Малыгина предал советник раджи, бежавший вместе с ним. Он давно завидовал особому расположению раджи Агунга к этому иноземцу. В январе 1895 года Малыгина в оковах доставили в Сурабайю, где должен был состояться суд. Это событие стало сенсацией не только для голландской прессы. Газеты многих стран запестрели статьями о «русском злодее, главном зачинщике восстания на острове Ломбок».
Следствие было путаным, велось долго. Голландцы неоднократно спрашивали Малыгина: «Откуда вы получали такие большие суммы денег?» Ответ был всегда один и тот же: «Я их не украл». В бумагах, описывавших судебный процесс, рассказывается и о том, как выглядел Малыгин: «Русский был одет в серый костюм, вел себя корректно, очень хорошо говорил по-английски. Он сильно похудел за время следствия и часто направлял письма к консулу Бакунину, жалуясь на ужасное с ним обращение в тюрьме».
После четырех месяцев следствия крайне истощенного Малыгина поместили в тюремный лазарет. Он едва передвигался, и его болезненное состояние не вызывало сомнений. На следующее утро охрана лазарета обнаружила в палате Малыгина сломанную решетку. Арестант сбежал. В голландских газетах того времени высказывалось предположение, что ему помогла бежать женщина, но имени ее не называлось.
Далеко уйти Малыгину не удалось. Его поймали, заковали в кандалы и до самого приговора держали в них.
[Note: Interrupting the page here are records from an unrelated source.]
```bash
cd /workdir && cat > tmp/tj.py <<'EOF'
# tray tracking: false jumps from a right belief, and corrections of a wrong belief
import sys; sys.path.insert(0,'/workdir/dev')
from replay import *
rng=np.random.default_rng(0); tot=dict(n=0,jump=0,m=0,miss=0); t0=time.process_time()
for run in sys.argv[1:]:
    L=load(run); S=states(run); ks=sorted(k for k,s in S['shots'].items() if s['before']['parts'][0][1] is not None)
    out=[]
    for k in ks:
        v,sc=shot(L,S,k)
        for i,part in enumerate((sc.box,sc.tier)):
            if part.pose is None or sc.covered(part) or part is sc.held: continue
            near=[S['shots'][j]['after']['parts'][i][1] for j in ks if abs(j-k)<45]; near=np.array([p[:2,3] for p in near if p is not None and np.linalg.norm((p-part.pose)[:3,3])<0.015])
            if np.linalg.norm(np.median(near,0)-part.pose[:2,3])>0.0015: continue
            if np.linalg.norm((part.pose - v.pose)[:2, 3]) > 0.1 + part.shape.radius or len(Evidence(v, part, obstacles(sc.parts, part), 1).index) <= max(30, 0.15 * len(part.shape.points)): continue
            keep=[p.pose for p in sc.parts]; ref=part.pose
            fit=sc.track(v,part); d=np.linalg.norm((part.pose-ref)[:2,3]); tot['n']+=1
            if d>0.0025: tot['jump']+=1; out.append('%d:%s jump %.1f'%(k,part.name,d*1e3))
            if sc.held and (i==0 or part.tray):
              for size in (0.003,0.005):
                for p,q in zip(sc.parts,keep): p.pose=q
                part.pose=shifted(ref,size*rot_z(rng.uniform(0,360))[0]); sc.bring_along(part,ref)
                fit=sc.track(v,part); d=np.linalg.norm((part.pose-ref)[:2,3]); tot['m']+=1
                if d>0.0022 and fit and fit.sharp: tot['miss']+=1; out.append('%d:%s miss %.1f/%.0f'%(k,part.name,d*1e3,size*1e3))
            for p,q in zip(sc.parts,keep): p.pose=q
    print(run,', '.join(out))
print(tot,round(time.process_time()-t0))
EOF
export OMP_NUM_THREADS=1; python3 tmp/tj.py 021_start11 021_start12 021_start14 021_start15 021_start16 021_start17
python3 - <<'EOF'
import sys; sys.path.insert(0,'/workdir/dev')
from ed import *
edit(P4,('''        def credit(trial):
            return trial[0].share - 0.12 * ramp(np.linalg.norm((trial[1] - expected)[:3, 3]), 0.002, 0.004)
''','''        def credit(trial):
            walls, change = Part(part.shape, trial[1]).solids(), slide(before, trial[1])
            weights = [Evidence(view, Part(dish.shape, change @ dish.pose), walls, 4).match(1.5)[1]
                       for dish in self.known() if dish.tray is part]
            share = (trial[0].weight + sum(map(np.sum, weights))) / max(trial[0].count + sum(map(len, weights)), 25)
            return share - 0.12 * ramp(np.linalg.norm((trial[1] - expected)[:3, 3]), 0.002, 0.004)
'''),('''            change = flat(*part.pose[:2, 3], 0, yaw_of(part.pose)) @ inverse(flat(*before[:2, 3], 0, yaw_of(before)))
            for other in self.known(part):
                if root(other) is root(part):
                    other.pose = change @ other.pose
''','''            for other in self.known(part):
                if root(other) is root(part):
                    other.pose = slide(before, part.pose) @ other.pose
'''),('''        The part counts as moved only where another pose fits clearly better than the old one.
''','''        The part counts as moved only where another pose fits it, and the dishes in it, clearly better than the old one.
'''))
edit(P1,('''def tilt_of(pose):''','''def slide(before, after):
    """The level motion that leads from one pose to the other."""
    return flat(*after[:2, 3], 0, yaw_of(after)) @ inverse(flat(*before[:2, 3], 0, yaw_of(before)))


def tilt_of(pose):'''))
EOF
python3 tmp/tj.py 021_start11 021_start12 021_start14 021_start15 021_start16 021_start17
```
Русский консул явно не желал быть причастным к делу своего соотечественника, и потому неоднократные просьбы Малыгина игнорировал. Но желанию Бакунина остаться в стороне не суждено было сбыться. Он не посмел ослушаться министра внутренних дел России Остен-Сакена, который настойчиво «рекомендовал»: «Недурно, если бы русский представитель выказал участие к судьбе русского уроженца, какой бы он ни был… Ваш визит должен произвести некоторое впечатление на голландские власти, и он, быть может, не останется без последствий для судьбы Малыгина».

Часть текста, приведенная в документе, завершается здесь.